That definition does sound much more like one of a family suffering “a culture of disruption and irresponsibility”, certainly. But normally, when one changes a definition of something, the number of cases falling under that definition also changes. Not so with the troubled families. The department continued – and continues – to refer to “120,000” of them.

Even worse, when the Prime Minister first referred to the families (using the kinder definition), he did so with an extraordinary level of granularity, saying:

There are an estimated 4,500 of these families in Birmingham, 2,500 in Manchester, and 1,115 here in Sandwell.

Once the definition changed, had the location? Like hell.

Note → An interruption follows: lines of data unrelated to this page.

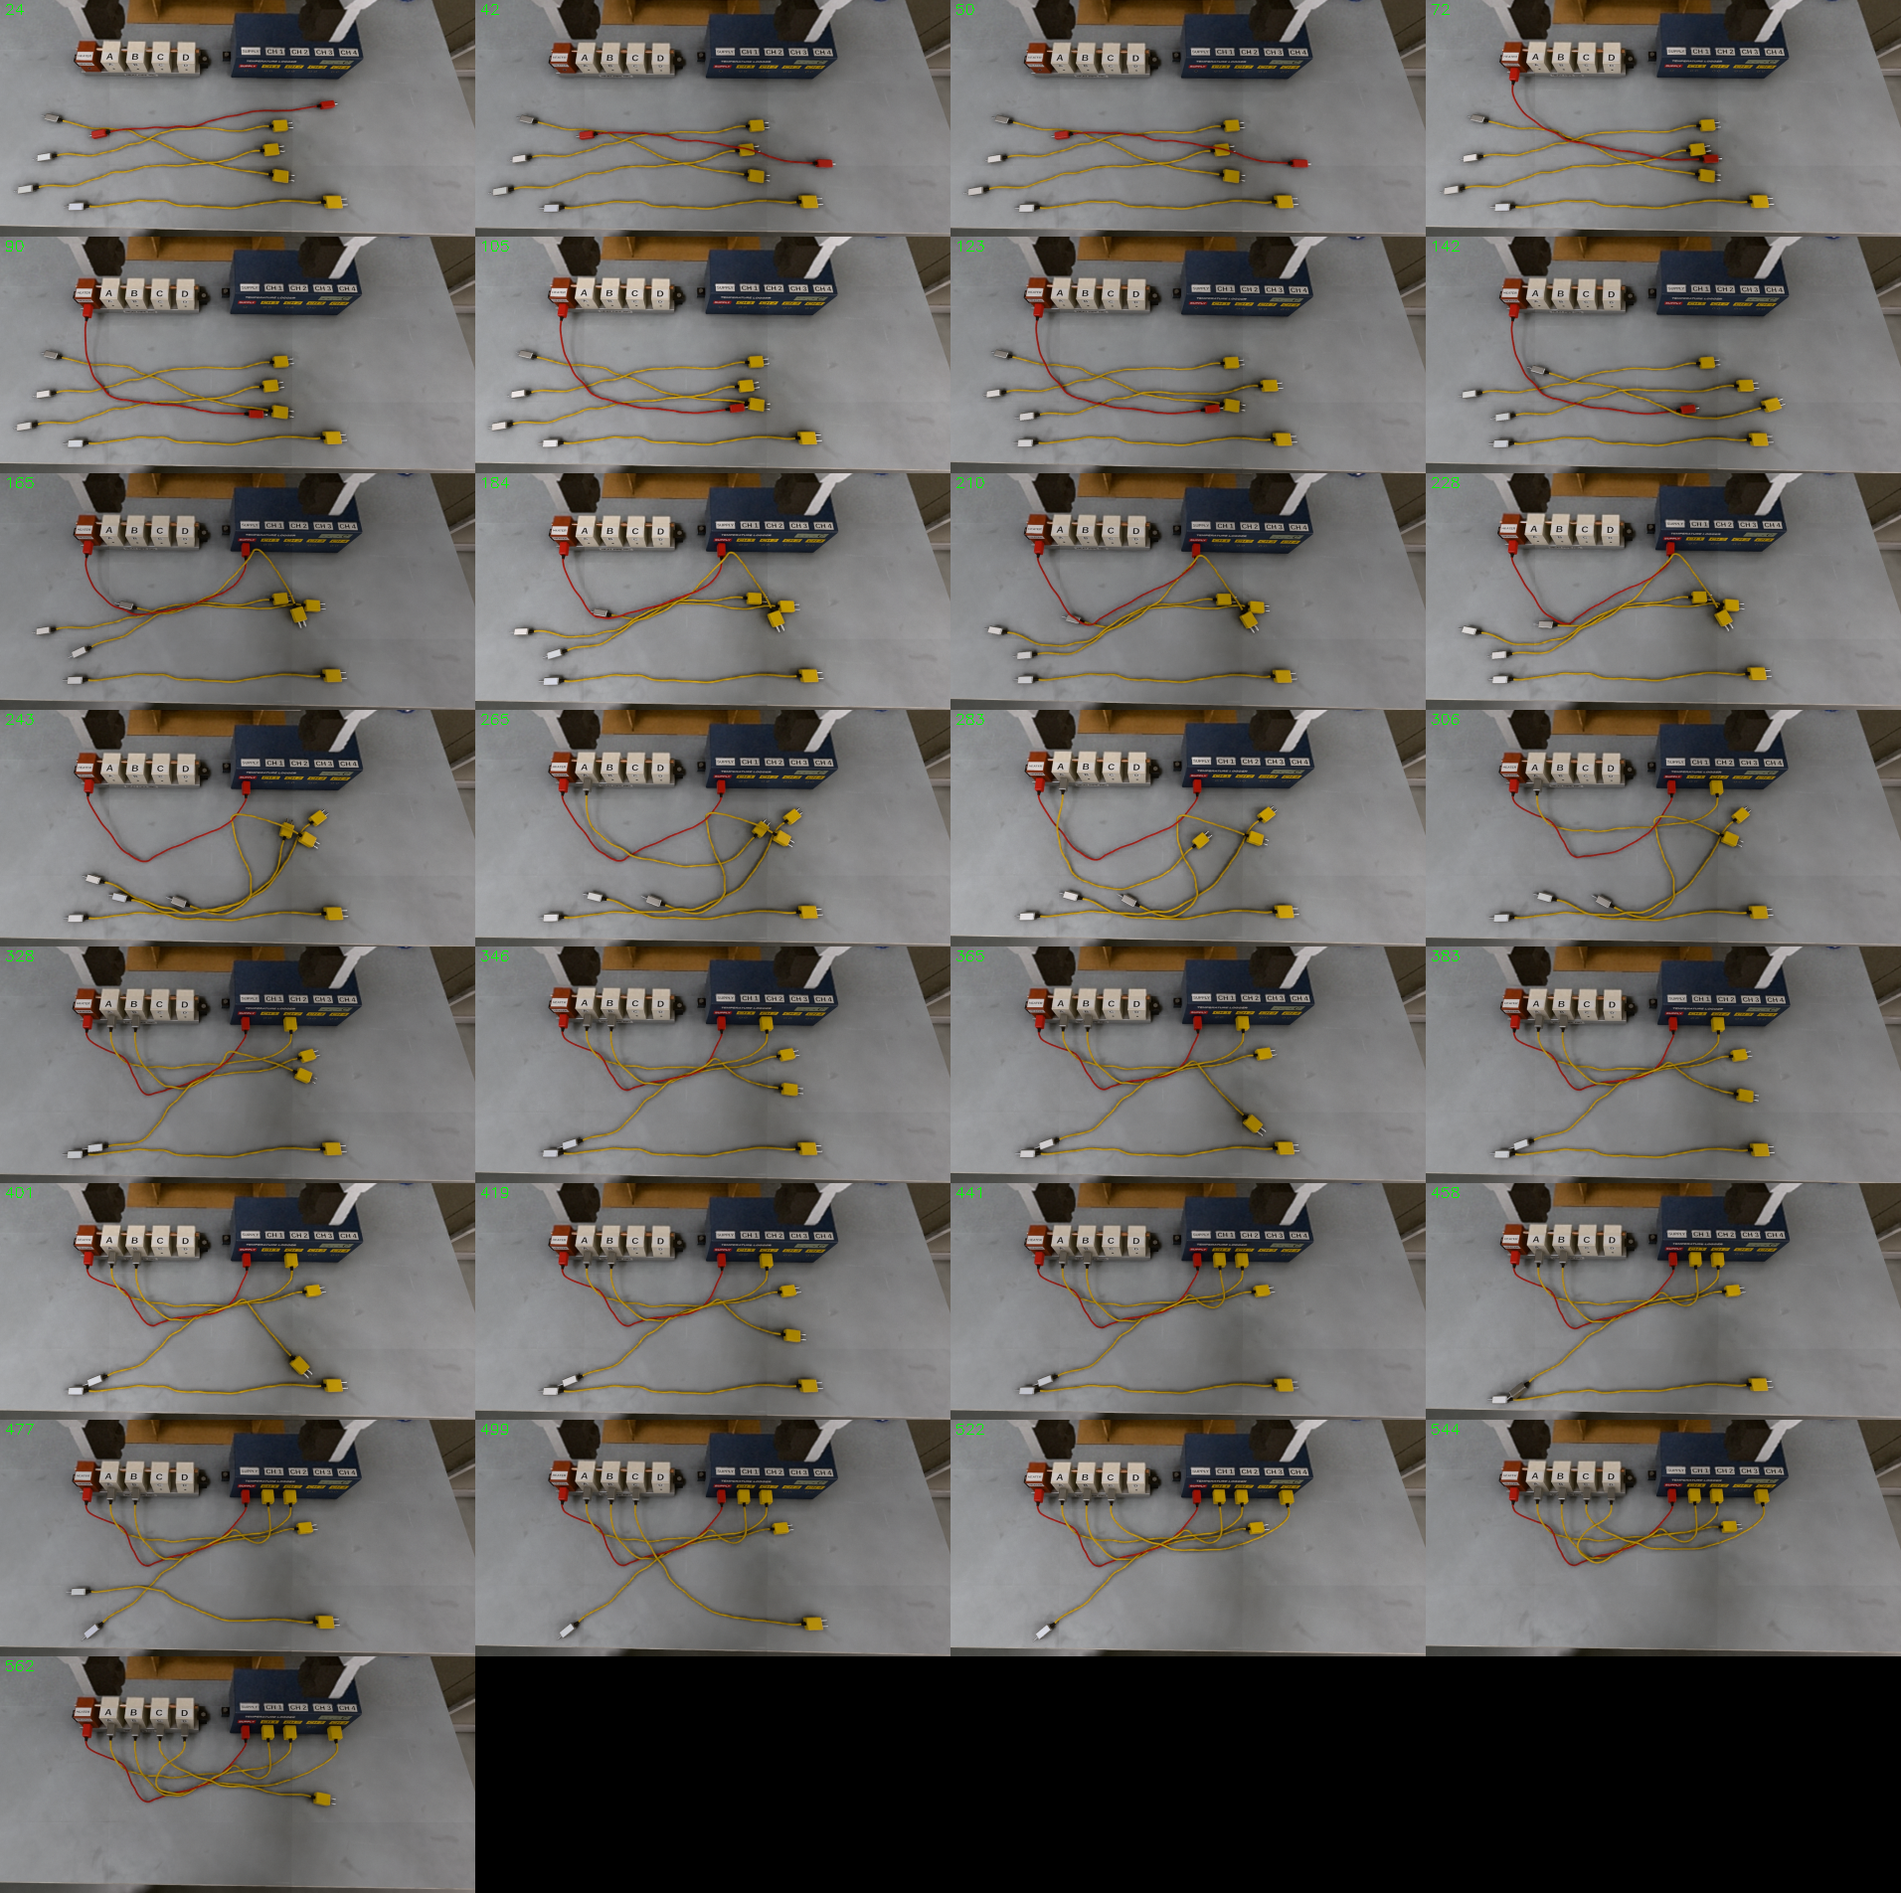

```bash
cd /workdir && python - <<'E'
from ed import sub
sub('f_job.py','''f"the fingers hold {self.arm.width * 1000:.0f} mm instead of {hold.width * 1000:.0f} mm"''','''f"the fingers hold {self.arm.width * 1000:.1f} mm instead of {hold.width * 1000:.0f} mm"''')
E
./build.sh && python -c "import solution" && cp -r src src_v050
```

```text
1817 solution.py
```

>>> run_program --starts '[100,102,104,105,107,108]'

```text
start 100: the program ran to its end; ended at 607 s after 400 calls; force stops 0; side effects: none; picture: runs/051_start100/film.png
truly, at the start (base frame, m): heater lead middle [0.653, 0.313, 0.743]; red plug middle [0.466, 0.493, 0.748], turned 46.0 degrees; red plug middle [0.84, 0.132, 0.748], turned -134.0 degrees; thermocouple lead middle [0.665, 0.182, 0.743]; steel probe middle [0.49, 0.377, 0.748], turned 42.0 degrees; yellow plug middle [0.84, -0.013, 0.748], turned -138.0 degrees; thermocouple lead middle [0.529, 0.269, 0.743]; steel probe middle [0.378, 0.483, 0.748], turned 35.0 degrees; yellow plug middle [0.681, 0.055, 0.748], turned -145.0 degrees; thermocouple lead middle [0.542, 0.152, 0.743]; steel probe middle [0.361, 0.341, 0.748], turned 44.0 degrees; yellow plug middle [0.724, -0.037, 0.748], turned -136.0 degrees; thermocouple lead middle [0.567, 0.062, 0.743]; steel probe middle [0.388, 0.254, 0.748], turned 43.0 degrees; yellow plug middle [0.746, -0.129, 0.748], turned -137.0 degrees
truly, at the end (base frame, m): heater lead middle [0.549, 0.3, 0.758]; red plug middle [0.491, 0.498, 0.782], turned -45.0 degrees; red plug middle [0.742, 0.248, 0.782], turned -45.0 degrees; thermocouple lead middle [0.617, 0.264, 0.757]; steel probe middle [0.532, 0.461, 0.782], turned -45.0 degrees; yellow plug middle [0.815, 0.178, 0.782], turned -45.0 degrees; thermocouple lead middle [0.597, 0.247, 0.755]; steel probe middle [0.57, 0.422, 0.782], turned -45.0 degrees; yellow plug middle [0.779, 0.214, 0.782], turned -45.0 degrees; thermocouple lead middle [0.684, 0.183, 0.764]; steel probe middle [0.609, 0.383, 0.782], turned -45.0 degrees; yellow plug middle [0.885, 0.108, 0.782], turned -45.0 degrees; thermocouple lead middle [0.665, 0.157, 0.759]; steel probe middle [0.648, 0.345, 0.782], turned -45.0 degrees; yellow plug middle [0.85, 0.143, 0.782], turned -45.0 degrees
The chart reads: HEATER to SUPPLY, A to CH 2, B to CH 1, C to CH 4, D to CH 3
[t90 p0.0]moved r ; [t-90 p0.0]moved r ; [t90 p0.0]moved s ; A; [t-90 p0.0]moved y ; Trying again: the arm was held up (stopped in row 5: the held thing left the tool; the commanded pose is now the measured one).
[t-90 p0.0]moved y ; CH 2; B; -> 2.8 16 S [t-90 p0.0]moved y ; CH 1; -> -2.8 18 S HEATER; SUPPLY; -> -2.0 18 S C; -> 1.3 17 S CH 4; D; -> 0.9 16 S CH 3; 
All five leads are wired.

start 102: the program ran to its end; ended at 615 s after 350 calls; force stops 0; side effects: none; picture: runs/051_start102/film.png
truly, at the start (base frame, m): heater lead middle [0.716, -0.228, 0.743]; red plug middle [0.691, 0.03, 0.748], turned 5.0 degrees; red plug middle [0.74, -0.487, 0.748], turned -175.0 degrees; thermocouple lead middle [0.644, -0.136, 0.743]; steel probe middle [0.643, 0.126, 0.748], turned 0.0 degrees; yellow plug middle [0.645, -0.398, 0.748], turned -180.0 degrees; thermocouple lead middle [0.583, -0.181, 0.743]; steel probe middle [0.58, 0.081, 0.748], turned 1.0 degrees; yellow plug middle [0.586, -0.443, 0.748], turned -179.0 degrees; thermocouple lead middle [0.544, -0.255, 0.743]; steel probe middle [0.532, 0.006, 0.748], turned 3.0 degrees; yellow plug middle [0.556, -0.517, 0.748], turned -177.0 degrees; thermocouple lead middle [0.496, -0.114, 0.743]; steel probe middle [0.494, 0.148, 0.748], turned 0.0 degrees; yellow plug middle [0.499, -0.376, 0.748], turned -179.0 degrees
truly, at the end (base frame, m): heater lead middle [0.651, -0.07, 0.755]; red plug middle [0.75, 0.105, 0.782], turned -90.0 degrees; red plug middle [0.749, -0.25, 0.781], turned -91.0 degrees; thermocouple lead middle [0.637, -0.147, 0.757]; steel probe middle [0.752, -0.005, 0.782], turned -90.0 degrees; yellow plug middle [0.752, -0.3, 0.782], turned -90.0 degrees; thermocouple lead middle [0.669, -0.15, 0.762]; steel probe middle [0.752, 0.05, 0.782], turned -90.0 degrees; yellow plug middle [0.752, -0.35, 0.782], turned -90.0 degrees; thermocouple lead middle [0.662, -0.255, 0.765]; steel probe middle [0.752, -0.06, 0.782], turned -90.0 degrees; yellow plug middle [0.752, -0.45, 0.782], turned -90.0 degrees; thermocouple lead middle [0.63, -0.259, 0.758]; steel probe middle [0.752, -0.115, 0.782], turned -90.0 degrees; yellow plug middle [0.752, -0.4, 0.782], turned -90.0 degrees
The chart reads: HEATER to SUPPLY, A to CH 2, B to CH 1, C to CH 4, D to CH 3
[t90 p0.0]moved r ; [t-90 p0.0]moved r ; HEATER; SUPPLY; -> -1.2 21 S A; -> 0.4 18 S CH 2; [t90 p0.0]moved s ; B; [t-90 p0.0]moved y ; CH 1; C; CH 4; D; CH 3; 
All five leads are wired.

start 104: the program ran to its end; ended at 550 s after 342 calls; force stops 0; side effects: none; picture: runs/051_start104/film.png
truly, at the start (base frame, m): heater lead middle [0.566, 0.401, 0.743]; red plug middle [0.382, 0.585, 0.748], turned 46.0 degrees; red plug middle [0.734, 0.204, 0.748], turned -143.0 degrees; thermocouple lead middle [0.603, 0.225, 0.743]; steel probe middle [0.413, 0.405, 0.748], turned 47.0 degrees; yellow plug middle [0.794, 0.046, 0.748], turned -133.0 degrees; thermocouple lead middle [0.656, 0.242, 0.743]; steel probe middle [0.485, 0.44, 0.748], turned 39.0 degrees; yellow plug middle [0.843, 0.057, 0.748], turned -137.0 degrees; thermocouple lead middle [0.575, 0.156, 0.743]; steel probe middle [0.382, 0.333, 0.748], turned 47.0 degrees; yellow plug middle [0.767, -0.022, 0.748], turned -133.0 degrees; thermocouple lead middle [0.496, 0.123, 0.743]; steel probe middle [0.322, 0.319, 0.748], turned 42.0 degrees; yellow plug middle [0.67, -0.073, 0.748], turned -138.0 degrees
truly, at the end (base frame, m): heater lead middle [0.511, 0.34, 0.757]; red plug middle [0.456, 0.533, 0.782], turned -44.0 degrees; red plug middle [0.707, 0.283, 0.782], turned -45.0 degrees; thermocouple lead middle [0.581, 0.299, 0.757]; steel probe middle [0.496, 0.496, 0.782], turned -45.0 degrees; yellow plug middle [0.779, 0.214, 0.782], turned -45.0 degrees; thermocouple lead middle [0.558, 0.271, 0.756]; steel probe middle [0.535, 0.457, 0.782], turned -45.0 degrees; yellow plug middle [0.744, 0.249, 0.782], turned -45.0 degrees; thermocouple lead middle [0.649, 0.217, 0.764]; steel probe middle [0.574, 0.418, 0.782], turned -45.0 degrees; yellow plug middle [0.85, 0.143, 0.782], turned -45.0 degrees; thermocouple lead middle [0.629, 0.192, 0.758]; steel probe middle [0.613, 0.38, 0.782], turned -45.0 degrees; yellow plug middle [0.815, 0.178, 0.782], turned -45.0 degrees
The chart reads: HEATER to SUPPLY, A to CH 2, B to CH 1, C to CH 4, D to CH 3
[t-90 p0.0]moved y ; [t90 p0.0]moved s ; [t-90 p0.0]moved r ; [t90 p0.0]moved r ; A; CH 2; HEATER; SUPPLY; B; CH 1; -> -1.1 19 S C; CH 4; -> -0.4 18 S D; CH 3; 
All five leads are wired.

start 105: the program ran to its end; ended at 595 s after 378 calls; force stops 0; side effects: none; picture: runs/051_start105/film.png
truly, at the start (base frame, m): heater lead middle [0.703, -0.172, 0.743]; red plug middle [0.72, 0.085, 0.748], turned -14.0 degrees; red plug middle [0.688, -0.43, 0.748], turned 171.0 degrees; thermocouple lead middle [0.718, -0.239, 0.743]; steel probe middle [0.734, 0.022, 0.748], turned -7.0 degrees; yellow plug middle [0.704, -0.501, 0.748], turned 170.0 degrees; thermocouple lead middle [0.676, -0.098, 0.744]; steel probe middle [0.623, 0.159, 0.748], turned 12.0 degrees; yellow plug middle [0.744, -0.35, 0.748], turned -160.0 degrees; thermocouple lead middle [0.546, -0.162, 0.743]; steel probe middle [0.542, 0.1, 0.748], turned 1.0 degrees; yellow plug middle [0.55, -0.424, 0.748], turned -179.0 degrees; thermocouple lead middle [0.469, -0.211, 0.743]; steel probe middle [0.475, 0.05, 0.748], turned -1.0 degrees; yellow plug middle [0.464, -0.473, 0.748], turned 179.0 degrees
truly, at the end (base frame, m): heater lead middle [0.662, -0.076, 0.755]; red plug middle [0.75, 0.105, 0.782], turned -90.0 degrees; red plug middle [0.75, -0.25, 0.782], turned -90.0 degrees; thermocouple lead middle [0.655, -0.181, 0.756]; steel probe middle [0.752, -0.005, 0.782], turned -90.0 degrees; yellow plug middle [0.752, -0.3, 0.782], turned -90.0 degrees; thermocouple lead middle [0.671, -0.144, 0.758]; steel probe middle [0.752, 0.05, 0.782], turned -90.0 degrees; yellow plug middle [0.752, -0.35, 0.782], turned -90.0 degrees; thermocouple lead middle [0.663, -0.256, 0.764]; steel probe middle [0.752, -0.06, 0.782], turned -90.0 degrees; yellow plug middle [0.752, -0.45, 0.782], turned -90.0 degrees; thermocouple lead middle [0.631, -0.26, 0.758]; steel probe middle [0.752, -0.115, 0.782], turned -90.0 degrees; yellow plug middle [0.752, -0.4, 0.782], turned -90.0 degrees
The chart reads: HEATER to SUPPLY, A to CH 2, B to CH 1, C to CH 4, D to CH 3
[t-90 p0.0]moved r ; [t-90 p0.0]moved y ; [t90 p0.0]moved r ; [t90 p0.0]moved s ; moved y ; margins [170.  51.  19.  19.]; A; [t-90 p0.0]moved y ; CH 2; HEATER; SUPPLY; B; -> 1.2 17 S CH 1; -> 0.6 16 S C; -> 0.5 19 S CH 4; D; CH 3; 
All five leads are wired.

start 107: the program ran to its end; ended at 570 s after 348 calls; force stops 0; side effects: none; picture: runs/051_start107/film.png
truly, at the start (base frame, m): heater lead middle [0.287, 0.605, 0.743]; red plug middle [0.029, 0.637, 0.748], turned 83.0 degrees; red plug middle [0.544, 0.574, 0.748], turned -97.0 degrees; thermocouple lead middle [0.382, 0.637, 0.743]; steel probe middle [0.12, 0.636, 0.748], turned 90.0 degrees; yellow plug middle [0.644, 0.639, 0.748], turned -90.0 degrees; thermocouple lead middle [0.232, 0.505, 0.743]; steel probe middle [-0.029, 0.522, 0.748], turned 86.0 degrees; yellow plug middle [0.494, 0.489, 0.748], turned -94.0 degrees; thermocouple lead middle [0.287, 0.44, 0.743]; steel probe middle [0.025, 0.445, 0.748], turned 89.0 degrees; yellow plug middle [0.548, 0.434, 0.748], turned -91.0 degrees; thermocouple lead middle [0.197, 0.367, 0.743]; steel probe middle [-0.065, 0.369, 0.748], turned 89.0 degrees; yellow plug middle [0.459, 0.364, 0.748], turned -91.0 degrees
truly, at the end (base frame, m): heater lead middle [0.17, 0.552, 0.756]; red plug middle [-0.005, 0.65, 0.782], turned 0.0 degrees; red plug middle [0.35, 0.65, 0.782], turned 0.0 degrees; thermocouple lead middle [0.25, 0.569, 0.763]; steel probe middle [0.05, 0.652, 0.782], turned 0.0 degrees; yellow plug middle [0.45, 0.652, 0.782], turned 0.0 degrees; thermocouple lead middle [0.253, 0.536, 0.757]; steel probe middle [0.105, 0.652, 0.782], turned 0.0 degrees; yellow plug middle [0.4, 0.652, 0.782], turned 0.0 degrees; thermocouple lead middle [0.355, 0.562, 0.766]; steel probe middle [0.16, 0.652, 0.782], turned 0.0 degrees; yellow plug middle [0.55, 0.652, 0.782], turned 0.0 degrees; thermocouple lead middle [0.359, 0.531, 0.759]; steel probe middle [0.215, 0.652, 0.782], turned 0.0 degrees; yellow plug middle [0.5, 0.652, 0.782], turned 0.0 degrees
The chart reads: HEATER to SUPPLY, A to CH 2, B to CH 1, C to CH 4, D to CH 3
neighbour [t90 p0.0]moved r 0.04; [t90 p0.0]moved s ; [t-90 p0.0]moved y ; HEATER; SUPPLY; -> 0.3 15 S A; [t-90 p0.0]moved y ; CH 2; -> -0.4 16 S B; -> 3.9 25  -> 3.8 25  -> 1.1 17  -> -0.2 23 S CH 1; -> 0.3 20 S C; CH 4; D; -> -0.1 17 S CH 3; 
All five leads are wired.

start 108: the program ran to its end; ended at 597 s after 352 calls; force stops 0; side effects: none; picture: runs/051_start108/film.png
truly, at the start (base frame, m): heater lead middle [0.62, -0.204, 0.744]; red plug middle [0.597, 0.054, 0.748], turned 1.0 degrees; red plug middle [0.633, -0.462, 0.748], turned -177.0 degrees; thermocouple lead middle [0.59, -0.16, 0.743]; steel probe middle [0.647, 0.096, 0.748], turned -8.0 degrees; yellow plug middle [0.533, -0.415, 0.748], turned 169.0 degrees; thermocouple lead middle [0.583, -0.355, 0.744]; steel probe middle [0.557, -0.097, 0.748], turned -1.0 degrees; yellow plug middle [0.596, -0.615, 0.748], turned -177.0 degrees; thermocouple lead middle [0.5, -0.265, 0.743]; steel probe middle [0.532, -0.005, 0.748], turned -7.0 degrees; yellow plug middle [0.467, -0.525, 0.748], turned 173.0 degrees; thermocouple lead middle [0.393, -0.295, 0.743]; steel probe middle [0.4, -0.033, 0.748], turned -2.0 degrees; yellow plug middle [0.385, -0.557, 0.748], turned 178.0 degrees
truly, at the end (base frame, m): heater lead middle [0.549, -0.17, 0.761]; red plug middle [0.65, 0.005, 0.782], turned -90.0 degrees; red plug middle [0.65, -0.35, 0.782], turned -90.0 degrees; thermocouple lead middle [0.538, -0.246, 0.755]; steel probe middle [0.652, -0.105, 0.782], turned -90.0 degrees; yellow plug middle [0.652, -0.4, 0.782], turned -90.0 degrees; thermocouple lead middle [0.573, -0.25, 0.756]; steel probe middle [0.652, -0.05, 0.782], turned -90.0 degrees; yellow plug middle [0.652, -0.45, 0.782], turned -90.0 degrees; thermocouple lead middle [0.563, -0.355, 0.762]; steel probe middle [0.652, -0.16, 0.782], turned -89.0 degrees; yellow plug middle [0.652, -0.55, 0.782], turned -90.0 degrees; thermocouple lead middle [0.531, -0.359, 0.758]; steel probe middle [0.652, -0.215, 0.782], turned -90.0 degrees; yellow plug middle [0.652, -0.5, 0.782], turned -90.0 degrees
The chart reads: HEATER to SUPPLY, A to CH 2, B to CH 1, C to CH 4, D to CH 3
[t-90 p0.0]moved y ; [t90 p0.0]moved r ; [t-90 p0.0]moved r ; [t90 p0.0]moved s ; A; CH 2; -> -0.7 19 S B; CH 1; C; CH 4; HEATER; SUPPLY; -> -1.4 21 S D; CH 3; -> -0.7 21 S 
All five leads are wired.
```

As Jonathan Portes concluded his post:

It is difficult to conclude anything except that the Department, and the governnment, have become hung up on the 120,000 number despite the fact that they are well aware that it is now completely discredited, either as a national estimate of the number of “troubled families” or as a sensible guide to local policy.

The release of today’s report just confirms that feeling. The figure of 120,000 is mentioned exactly twice in the 30,000 word report (pdf), once in author Louise Casey’s foreword and once in the introduction. It is also mentioned twice in the 600 word press release, and twice in each of the Guardian and Mail‘s reports on the topic. It seems like something which has little to do with the content of the report (an admirable qualititative study of what it’s like to live in an incredibly disfunctional household, but one which offers little guidance as to how widespread the problems are) and everything to do with a need to push a continuing narrative.

People like to put numbers on things, so here’s one: with the actual information the DCLG has put out, we know of just 16 troubled families, the ones interviewed by Casey. Pick a number any higher than that and you’re getting into the same voodoo mathematics the government has been performing for the last six months.